Uykulu sesle bu kadar çekici olunabilirdi. Sesinde boğulasım falan var şuan.

"Tamam. İyi geceler."

Arkasını dönmüş giderken bakmadan hafifçe el salladı ve odasına gitti. İlk gün böyle yakınsak yedinci gün sevişme falan bekliyorum senden Bade, yaparsın sen! Odama gittiğimde pijamalarımı giyip uyumaya çalıştım. Yarın okul yoktu. Normalde göremeyeceğim diye üzülebilirdim ama artık aynı evdeydik. Yine de özlüyordum.

Sabah kalktığımda burnuma çok güzel kokular gelmeye başladı. Sanırım Beria hoca yine marifetli elleriyle bir şeyler hazırlıyordu. Kahvaltı yapmama alışkanlığımı bu kadınla bozuyordum.

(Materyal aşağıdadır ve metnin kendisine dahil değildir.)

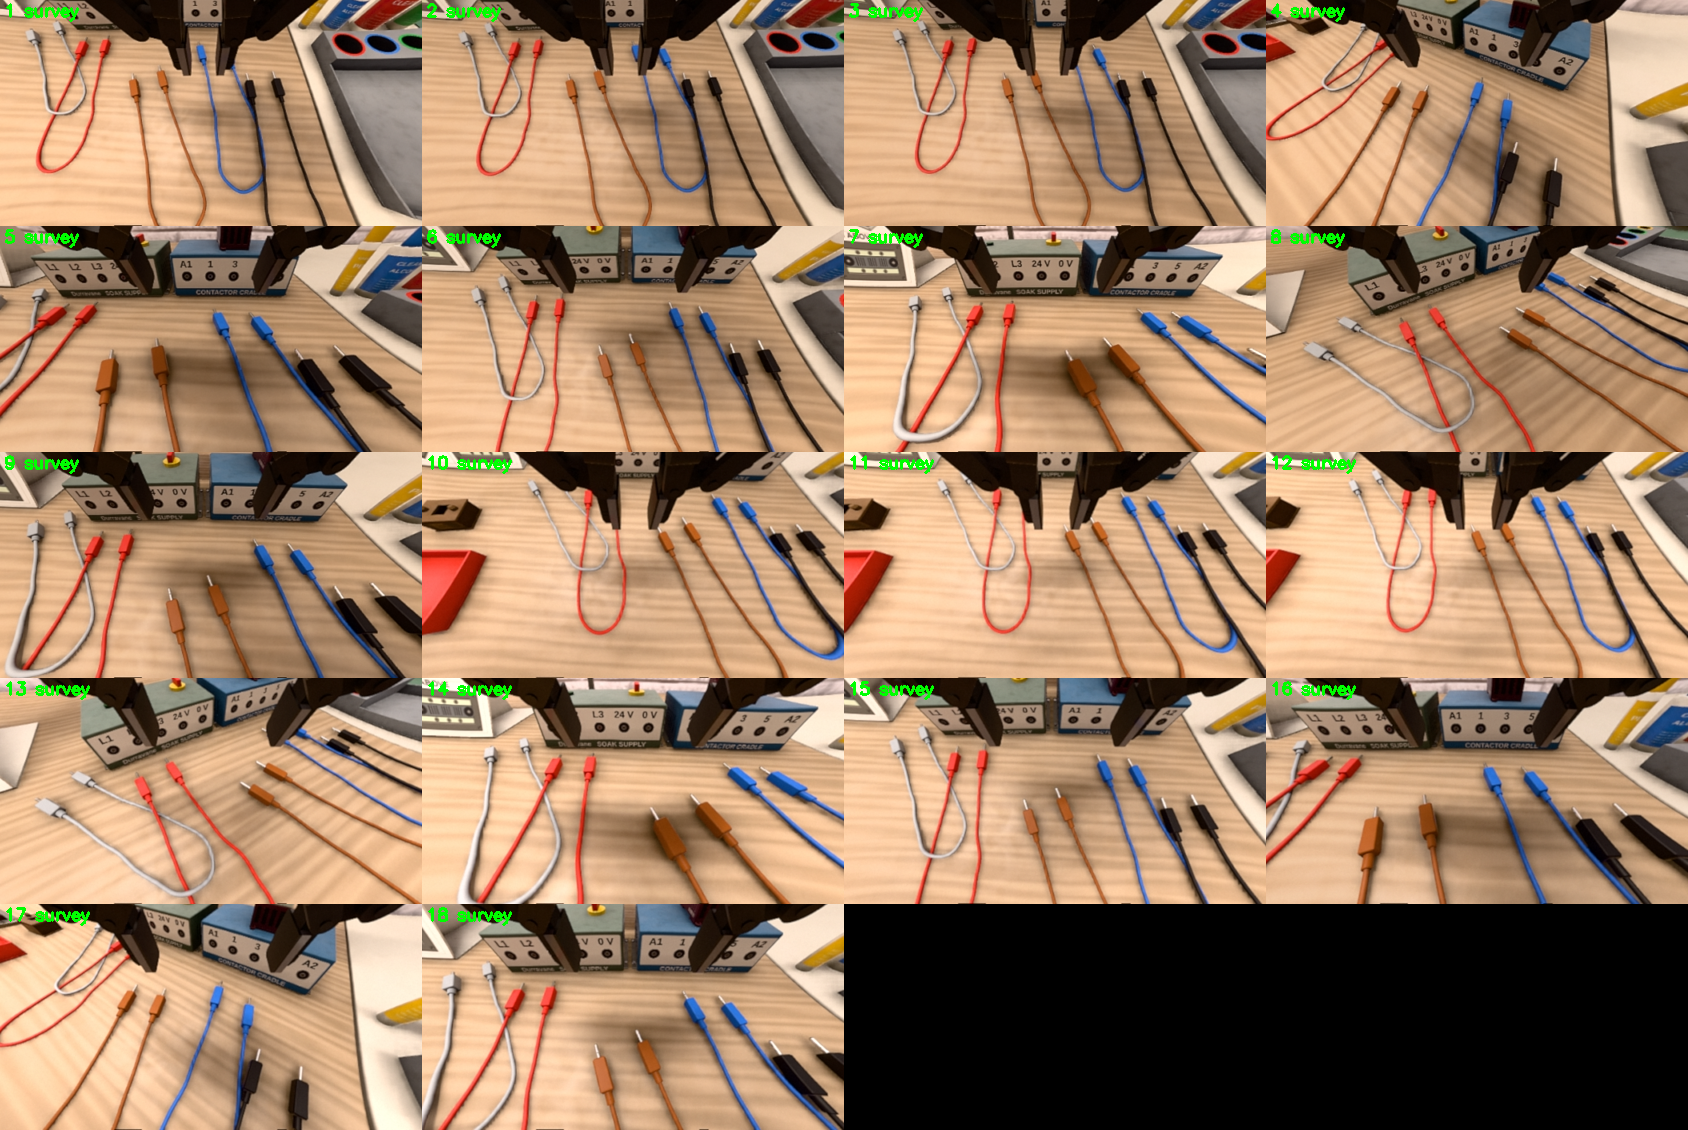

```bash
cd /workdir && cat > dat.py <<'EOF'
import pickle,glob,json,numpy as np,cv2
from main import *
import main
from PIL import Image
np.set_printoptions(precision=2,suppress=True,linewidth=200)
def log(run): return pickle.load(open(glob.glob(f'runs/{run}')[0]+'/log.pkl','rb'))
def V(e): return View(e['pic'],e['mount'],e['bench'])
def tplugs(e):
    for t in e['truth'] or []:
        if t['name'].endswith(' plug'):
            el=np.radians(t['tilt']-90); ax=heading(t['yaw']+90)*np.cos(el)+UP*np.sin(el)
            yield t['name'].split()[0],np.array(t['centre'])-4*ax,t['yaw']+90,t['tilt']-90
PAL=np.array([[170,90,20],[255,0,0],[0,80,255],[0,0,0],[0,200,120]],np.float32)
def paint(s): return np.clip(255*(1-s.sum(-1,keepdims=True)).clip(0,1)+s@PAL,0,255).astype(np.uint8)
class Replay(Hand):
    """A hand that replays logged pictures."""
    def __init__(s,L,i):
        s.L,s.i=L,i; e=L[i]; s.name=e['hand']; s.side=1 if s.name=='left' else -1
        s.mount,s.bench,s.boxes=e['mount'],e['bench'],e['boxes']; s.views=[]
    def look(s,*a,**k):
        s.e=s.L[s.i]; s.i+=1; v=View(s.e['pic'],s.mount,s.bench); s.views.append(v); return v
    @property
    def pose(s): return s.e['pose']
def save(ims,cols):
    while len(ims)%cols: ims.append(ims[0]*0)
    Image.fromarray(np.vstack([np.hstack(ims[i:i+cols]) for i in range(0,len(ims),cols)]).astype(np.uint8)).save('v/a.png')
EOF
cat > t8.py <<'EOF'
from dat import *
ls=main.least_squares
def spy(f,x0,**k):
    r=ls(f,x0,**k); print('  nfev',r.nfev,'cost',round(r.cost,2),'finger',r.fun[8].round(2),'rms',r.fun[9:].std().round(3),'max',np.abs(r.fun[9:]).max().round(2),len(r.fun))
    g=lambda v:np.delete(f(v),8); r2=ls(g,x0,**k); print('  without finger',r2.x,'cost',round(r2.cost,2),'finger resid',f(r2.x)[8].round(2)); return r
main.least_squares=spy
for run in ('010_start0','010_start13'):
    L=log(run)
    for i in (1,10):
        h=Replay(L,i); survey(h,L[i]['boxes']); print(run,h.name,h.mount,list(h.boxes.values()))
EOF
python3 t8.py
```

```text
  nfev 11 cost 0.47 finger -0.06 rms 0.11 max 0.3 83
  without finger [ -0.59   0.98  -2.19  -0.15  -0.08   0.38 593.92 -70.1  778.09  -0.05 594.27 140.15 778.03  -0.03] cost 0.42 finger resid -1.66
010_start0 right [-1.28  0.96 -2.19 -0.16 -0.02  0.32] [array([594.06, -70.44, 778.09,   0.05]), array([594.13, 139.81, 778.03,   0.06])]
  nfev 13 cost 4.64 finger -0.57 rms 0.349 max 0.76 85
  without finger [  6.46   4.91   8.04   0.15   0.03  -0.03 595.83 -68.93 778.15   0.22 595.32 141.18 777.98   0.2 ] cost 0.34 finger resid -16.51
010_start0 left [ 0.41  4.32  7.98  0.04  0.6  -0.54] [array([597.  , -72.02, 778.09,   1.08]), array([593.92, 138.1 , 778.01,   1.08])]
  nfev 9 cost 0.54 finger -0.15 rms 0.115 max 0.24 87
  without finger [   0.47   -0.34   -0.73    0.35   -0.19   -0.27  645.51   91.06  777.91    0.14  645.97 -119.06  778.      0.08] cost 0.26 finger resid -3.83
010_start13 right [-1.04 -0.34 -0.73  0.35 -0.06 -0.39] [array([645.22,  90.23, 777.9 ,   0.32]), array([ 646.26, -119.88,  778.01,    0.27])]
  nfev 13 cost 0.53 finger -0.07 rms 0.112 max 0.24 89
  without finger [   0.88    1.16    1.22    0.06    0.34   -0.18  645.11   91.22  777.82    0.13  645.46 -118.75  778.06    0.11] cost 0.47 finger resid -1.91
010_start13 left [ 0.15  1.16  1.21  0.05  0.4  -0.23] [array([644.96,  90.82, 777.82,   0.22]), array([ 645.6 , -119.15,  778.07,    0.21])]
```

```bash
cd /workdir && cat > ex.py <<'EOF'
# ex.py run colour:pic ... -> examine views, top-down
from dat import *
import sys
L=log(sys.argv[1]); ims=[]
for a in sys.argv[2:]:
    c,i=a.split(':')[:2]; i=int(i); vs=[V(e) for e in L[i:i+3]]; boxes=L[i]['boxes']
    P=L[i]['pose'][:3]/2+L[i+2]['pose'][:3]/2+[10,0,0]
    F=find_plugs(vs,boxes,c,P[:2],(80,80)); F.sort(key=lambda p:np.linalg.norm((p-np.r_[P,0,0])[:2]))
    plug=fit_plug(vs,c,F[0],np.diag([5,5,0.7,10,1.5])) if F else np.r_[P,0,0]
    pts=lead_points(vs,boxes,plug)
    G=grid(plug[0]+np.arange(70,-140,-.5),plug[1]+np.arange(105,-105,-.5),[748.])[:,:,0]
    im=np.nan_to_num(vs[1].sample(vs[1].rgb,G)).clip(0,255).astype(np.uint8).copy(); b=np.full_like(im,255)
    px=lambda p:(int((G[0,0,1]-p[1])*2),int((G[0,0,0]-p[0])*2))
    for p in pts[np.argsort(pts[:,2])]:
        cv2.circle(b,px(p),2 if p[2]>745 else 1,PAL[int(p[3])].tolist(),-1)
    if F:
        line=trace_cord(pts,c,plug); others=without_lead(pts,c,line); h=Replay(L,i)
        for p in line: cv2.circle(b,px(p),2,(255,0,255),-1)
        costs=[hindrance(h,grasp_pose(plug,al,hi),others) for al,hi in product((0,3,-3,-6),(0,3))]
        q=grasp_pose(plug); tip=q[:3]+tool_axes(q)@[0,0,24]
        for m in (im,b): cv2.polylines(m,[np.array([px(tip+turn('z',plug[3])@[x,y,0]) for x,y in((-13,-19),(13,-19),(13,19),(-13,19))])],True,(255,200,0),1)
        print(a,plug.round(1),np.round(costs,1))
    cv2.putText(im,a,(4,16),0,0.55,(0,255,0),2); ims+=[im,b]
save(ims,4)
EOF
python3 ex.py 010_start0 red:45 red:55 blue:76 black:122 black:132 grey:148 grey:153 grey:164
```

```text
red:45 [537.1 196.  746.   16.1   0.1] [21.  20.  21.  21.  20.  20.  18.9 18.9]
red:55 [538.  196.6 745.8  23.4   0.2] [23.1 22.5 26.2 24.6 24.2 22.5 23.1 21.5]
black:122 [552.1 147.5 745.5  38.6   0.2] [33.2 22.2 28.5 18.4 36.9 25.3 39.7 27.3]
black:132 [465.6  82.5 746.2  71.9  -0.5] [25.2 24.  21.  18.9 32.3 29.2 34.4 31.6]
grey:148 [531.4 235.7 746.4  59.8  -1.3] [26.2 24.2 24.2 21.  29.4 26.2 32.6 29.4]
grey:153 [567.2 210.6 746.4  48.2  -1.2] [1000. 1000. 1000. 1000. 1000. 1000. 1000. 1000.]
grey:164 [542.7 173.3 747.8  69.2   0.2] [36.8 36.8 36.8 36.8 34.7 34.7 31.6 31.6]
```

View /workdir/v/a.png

Hâlâ yiyemiyordum ama o yaptığı için o saatte zehirde olsa hüpletirdim.

Yataktan kalkıp lavaboya girdim. İşimi halledince mutfağa indim. Beria hoca tüm dikkatini yemeğe vermişti. En ufak işte bile suratını hemen ciddiyet kaplıyordu. Beni fark etmemişti. Arkasından gelip onun bana yaptığı gibi yaptım.

"Yardım gerekli mi?"

Birden sıçrayıp arkasını dönünce gülmeden edemedim.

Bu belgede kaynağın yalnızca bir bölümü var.